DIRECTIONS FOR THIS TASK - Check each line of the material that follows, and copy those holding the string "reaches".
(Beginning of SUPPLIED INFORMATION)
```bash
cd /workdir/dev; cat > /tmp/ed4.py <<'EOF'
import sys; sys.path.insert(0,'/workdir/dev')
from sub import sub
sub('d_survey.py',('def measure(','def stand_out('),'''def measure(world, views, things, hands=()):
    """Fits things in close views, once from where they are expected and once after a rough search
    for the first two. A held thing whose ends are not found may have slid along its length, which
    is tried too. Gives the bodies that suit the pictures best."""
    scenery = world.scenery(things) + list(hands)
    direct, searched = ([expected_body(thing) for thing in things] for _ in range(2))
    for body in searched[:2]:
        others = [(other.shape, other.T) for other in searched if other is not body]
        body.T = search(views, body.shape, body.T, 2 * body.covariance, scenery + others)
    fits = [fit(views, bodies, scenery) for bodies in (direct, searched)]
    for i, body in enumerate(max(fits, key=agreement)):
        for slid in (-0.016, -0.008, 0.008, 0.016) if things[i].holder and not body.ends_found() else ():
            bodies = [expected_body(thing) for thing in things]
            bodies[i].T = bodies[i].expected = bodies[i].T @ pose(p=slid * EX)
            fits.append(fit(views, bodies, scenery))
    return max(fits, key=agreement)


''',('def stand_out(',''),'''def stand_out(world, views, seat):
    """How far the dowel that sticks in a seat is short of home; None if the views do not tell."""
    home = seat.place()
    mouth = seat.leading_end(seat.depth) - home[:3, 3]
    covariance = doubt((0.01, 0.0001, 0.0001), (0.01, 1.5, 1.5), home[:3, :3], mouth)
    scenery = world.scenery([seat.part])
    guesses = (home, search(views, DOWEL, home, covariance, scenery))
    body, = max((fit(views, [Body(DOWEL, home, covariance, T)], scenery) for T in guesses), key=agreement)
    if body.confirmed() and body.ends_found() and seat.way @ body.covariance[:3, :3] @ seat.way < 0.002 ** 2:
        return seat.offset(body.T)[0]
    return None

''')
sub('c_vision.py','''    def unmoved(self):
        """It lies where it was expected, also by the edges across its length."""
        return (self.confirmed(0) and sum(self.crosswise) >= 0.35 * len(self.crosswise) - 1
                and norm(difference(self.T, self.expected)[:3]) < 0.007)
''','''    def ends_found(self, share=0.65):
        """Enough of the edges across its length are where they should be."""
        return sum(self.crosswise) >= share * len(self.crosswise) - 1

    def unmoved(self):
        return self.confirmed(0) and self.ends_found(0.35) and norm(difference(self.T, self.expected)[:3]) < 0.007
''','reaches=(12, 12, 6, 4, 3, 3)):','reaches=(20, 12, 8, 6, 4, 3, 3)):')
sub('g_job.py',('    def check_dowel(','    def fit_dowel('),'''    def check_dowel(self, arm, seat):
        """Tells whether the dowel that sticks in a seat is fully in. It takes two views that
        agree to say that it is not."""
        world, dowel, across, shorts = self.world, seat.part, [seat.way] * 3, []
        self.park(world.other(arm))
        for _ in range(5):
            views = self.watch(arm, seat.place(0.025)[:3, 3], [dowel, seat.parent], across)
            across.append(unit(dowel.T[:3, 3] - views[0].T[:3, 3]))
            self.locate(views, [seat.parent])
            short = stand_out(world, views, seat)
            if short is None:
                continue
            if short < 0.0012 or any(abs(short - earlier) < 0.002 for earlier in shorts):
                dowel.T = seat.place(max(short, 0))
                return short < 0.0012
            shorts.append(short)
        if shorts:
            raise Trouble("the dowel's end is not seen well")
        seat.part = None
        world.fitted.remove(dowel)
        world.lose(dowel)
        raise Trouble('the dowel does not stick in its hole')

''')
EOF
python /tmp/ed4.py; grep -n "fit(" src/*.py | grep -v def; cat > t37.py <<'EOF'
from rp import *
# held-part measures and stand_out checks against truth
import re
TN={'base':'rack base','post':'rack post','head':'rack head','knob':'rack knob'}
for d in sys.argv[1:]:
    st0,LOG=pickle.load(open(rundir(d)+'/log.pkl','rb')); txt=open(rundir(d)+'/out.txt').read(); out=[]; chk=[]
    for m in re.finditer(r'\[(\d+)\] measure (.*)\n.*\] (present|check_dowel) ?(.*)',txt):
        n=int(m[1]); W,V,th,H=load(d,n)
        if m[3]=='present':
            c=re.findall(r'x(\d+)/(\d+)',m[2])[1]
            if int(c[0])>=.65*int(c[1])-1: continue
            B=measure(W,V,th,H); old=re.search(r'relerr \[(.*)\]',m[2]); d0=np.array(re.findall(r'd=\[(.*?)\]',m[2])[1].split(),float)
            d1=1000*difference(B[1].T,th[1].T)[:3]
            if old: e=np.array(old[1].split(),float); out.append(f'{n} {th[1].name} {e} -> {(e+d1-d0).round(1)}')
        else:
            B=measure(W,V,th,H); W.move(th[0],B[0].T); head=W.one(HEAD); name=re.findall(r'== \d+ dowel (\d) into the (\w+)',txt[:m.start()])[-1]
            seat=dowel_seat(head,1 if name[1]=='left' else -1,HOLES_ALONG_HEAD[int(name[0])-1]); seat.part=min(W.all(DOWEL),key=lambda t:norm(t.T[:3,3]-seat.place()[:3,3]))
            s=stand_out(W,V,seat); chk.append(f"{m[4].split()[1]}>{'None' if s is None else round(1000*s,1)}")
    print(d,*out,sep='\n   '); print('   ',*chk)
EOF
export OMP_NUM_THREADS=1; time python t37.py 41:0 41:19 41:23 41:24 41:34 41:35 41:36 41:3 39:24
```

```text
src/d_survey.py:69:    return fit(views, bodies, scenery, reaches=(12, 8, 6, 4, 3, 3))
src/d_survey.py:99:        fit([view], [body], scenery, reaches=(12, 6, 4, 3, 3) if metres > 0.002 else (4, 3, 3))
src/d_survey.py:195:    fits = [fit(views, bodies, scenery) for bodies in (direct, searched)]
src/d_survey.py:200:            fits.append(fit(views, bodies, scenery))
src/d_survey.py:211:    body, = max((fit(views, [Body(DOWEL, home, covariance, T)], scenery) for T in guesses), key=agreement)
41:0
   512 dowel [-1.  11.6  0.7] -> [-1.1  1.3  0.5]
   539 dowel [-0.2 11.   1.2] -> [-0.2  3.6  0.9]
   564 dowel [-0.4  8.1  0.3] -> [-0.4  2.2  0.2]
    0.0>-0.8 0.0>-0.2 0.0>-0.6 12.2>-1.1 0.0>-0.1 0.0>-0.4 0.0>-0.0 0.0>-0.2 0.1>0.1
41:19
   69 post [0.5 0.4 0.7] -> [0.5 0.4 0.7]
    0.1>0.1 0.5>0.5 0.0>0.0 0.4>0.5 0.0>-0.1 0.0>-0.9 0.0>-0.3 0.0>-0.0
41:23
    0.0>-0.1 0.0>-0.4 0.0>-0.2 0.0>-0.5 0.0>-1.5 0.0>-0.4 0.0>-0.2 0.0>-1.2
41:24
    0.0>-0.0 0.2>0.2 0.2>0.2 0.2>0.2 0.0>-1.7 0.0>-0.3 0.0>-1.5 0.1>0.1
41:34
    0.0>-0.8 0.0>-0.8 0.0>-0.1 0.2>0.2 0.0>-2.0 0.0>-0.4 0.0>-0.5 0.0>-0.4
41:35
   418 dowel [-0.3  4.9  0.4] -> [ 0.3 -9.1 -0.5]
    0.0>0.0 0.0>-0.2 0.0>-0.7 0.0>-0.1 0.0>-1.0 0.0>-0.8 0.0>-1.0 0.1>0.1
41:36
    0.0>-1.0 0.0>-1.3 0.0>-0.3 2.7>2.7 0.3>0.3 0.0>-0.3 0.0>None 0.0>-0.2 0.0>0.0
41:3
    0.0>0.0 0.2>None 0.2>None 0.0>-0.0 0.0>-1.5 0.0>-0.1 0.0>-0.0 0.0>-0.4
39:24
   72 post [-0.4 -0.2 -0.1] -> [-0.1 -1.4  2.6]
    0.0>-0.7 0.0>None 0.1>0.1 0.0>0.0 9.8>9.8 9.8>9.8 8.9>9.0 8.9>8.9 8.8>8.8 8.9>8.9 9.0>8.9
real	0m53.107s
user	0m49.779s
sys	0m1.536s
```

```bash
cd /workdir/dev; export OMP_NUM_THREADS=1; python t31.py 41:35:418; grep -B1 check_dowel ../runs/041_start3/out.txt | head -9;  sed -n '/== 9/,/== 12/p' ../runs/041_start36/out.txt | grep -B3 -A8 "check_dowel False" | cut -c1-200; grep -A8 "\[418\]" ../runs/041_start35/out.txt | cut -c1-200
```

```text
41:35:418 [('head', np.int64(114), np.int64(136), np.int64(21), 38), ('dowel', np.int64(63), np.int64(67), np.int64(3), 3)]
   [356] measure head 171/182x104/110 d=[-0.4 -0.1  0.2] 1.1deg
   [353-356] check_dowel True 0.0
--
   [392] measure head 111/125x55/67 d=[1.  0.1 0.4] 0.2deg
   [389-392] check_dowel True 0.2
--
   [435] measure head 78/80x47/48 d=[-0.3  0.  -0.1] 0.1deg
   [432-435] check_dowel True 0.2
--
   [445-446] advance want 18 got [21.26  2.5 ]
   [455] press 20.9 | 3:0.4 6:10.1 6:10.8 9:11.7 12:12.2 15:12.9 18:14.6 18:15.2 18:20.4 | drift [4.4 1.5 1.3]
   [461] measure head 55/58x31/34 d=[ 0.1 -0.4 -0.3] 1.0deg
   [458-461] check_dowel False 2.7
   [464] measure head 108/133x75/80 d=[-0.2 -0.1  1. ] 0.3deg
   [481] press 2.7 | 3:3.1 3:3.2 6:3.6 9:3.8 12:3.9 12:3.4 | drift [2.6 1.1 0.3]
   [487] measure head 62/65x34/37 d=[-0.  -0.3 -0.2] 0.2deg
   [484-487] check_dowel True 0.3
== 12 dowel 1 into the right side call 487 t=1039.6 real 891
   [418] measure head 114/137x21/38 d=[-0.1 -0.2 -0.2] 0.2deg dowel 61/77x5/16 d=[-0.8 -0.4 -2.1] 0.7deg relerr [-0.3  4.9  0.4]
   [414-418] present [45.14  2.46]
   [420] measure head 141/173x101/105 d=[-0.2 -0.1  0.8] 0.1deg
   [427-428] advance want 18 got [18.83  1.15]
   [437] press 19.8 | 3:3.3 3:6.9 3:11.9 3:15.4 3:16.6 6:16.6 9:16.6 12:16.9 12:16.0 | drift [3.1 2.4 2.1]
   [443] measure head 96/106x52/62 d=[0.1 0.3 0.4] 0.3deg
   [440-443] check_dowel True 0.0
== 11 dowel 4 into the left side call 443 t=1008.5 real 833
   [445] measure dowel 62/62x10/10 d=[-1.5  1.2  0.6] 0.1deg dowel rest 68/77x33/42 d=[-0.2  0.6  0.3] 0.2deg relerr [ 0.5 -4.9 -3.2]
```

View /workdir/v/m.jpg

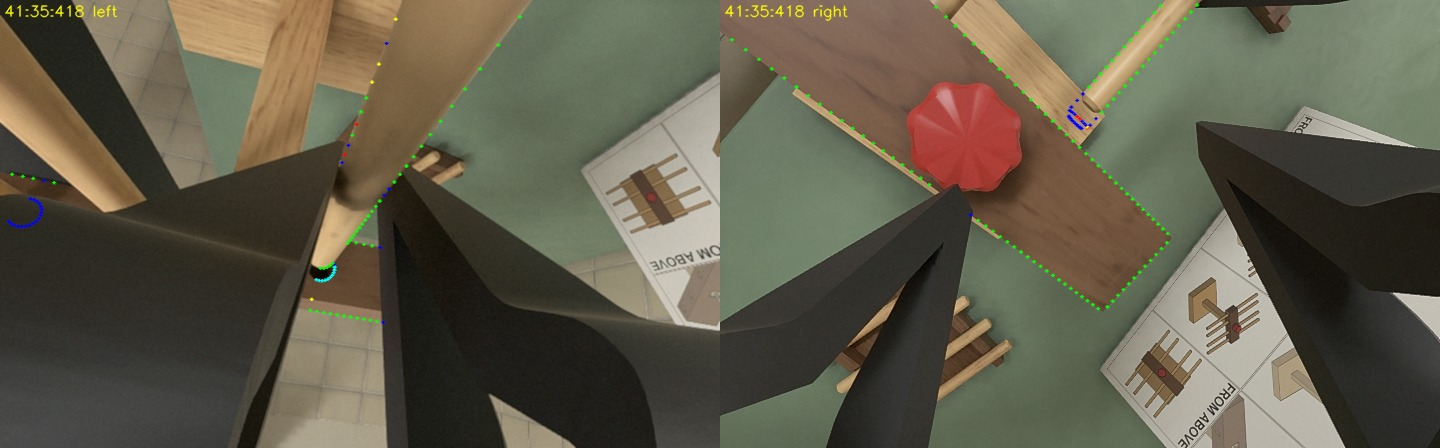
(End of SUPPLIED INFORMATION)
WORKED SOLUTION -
''','reaches=(12, 12, 6, 4, 3, 3)):','reaches=(20, 12, 8, 6, 4, 3, 3)):')
src/d_survey.py:69:    return fit(views, bodies, scenery, reaches=(12, 8, 6, 4, 3, 3))
src/d_survey.py:99:        fit([view], [body], scenery, reaches=(12, 6, 4, 3, 3) if metres > 0.002 else (4, 3, 3))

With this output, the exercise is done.